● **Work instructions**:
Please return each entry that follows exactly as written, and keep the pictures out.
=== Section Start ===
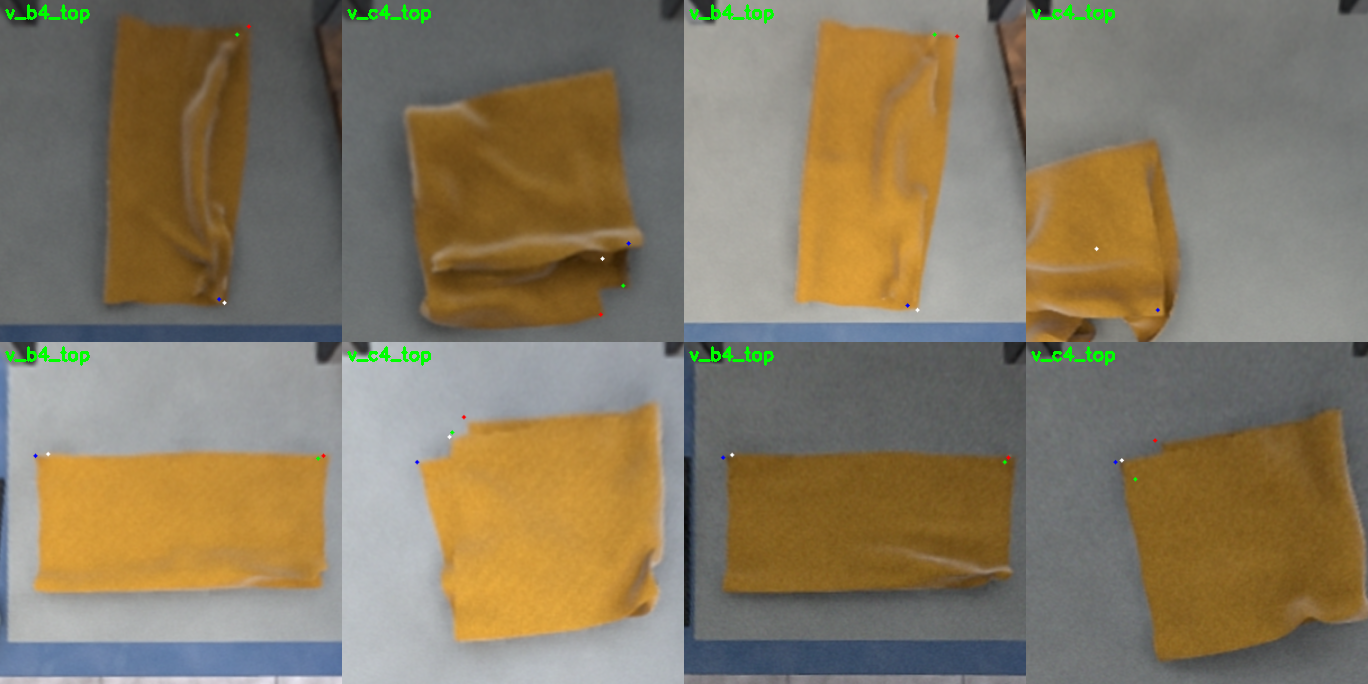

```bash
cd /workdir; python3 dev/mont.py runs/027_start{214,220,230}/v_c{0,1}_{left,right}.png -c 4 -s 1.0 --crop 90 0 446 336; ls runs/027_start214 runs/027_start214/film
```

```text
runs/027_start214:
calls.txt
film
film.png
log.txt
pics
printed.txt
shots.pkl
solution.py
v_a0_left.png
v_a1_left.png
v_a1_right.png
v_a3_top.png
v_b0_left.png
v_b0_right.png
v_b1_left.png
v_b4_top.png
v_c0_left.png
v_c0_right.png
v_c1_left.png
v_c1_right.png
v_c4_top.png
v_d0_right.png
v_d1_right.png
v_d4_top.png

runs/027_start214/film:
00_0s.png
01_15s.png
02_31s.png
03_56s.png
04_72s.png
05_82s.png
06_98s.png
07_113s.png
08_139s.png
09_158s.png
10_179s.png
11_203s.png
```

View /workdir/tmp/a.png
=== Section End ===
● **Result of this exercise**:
```bash
cd /workdir; python3 dev/mont.py runs/027_start{214,220,230}/v_c{0,1}_{left,right}.png -c 4 -s 1.0 --crop 90 0 446 336; ls runs/027_start214 runs/027_start214/film
```

```text
runs/027_start214:
calls.txt
film
film.png
log.txt
pics
printed.txt
shots.pkl
solution.py
v_a0_left.png
v_a1_left.png
v_a1_right.png
v_a3_top.png
v_b0_left.png
v_b0_right.png
v_b1_left.png
v_b4_top.png
v_c0_left.png
v_c0_right.png
v_c1_left.png
v_c1_right.png
v_c4_top.png
v_d0_right.png
v_d1_right.png
v_d4_top.png

runs/027_start214/film:
00_0s.png
01_15s.png
02_31s.png
03_56s.png
04_72s.png
05_82s.png
06_98s.png
07_113s.png
08_139s.png
09_158s.png
10_179s.png
11_203s.png
```

View /workdir/tmp/a.png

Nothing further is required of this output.